Is Trolling a Cry for Attachment?
Briefly

Is Trolling a Cry for Attachment?
"What do we make of trolling from a psychological point of view? Is it a new unrestrained form of sadism unleashed by the internet? Is it a form of obsessive compulsive disorder, externalized via memes? Or is it a cry for attachment? A perverse form of inviting community and fellowship? This latter claim is advanced by Alfie Bown in his book Post-Comedy. In it, Bown traces some of the history of comedy in the West with an aim of trying to make sense of recent forms of dark or dank comedy that have come to dominate the media space as of late."
"In a provocative claim, Bown describes trolling (the ongoing harassment of others with an aim to offend, trigger, and provoke) in terms of Freud 's castration wish. By trolling so explicitly, he argues, "trolls" have a suppressed wish to be "castrated" symbolically-to be told no-as a means of entering the community at large."
"For Freud, early adolescent development was characterized, particularly for boys, by an emergent castration anxiety-the fear of losing one's penis. Now, Freud meant this more symbolically, in terms of the fear of losing one's independence, and perhaps one's core physiological traits, via the threat of others. "Castration," in other words, means the symbolic act of being told no, being put in one's place, in having to follow rules and restrain one's own impulses and desires."
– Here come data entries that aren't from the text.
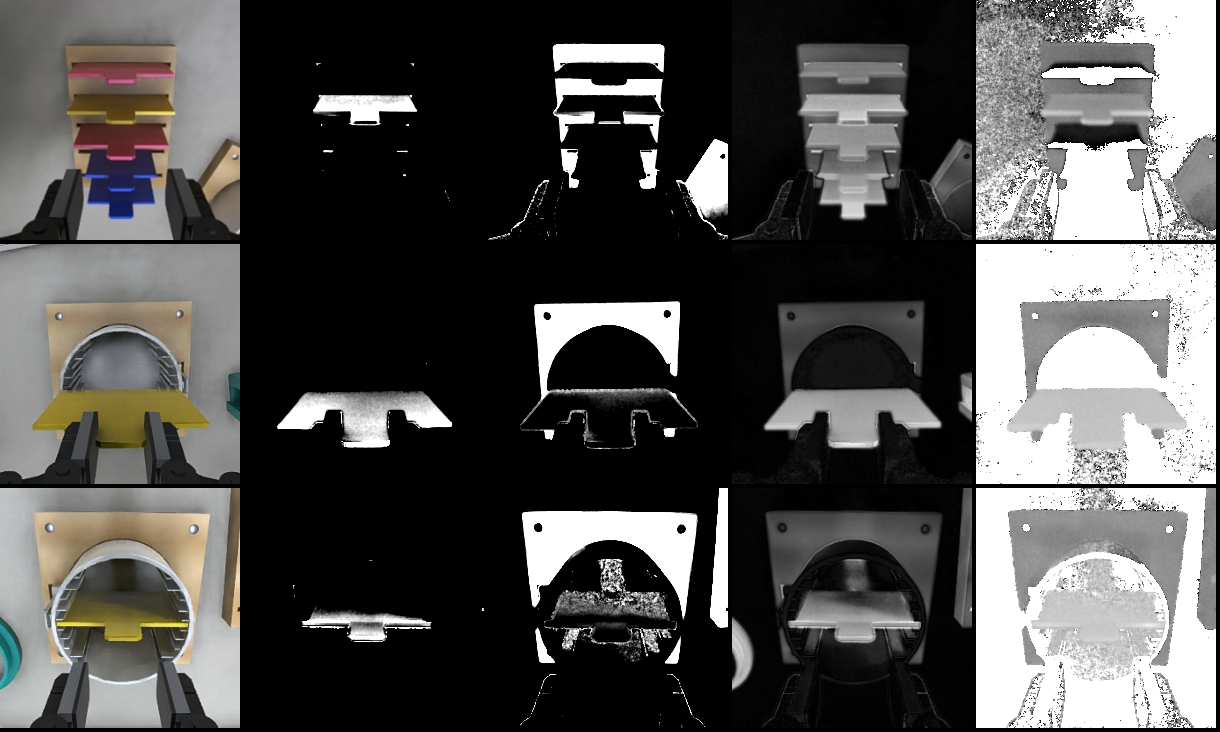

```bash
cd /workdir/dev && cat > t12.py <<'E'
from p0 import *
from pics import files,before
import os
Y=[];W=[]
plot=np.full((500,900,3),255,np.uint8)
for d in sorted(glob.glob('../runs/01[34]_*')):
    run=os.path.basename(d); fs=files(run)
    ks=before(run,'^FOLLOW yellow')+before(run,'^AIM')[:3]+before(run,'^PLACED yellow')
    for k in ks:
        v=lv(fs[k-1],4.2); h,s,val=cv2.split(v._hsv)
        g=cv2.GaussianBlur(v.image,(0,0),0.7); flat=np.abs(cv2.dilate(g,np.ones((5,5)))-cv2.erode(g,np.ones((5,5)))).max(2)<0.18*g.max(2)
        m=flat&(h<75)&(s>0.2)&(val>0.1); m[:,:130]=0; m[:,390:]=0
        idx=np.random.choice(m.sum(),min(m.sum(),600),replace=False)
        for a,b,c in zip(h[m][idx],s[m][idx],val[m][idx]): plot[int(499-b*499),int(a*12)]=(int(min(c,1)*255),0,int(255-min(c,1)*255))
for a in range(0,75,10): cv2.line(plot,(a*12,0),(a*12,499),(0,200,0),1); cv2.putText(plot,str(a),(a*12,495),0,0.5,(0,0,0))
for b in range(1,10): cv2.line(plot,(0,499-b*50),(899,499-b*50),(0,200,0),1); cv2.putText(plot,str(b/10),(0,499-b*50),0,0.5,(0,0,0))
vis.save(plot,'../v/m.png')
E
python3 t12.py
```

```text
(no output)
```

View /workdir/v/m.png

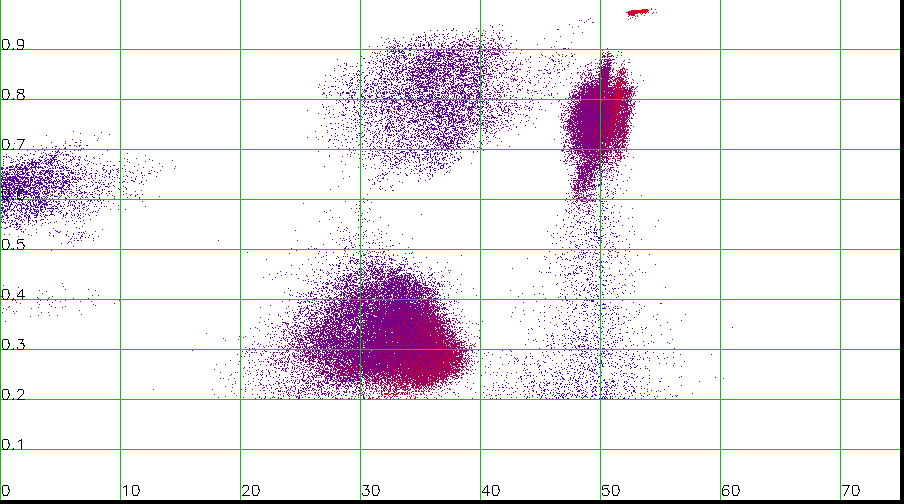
Trolling often appears antithetical to community yet can operate as a form of community-seeking through deliberate provocation. Some analyses link trolling to a symbolic castration wish whereby explicit offense or transgression functions as an invitation to be constrained or told no, thereby gaining social recognition. Freud's castration complex frames adolescent fear of losing the penis as symbolic anxiety about losing independence and being subjected to external limits. Experiencing a 'no' can feel like a dramatic violation of freedom and can provoke resistance; contemporary dark or dank comedy and online provocation can express these relational dynamics.